I hope I am not being tedious and pedantic, but regarding “discrimination” being thrown around:
For you to be discriminated against in the legal sense, you must belong to a protected class and have an adverse action taken against you because of your membership in that protected class. The protected classes are generally (depending on which statute is being cited) race, color, religion or creed, National origin or ancestry, sex, sexual orientation, age, physical or mental disability and veteran status.
The only protected class Lauren is a member of is female.
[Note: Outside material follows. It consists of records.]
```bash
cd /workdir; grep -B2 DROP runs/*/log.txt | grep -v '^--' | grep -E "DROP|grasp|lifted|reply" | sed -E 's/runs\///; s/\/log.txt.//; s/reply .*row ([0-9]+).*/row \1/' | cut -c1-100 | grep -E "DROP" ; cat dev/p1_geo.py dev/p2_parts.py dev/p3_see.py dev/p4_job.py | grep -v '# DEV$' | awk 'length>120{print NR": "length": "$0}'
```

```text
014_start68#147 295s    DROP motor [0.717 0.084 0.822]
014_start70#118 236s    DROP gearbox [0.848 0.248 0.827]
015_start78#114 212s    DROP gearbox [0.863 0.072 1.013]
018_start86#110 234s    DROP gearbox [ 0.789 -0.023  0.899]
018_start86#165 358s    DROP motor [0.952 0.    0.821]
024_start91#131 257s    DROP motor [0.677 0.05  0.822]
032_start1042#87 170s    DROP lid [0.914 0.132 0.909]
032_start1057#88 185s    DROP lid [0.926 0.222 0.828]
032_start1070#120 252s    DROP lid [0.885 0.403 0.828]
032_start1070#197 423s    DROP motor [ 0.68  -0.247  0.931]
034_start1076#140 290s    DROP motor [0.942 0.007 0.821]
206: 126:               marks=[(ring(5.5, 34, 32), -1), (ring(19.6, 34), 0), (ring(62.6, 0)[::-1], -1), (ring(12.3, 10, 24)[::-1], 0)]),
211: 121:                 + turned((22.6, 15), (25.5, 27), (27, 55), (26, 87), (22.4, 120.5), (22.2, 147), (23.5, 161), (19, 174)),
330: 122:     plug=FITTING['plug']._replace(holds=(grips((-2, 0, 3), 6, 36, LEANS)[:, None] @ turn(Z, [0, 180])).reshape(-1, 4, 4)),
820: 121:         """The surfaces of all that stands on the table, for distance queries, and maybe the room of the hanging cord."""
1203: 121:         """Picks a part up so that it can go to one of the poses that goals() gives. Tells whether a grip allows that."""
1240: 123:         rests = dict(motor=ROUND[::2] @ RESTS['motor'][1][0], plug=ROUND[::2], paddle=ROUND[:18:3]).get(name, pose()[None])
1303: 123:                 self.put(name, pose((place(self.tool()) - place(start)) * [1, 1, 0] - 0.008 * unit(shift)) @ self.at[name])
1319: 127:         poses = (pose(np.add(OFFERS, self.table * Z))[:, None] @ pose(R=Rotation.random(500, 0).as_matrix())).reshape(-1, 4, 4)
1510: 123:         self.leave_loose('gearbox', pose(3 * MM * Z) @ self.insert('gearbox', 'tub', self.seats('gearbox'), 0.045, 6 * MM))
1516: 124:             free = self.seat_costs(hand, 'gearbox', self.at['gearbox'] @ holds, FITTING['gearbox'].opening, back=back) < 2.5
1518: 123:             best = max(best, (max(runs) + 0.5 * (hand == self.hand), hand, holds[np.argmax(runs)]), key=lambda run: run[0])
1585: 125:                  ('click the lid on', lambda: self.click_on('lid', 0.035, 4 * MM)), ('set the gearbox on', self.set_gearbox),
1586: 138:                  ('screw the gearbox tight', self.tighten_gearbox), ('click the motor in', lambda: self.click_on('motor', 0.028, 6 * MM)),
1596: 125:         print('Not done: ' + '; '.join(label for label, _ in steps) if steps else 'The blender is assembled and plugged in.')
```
If her show entries are refused because she’s female, that would be discrimination. She could claim that, but it would be ludicrous, because 3/4 of the entries at the show are female. If she were a person of color, all the other entries were white, her entries were the only ones refused AND skin color was the reason for the refusal (not being a disruptive drug abuser with a history of bullying and harassment) that would be discrimination.
If her show entries are refused because she has a long history of harassing and bullying competitors, and there’s currently a SS investigation underway about it, that is not discrimination. That is an organization following its own bylaws and making a rational decision.
As has been discussed endlessly in the Safe Sport ban threads, participation in horse shows is NOT a constitutionally protected civil right.
It’s odd to me that a family of lawyers, with other lawyers on retainer, doesn’t understand some pretty basic concepts.
But I guess discrimination is a more subtle topic than whether NGRI is an acquittal, so here we are.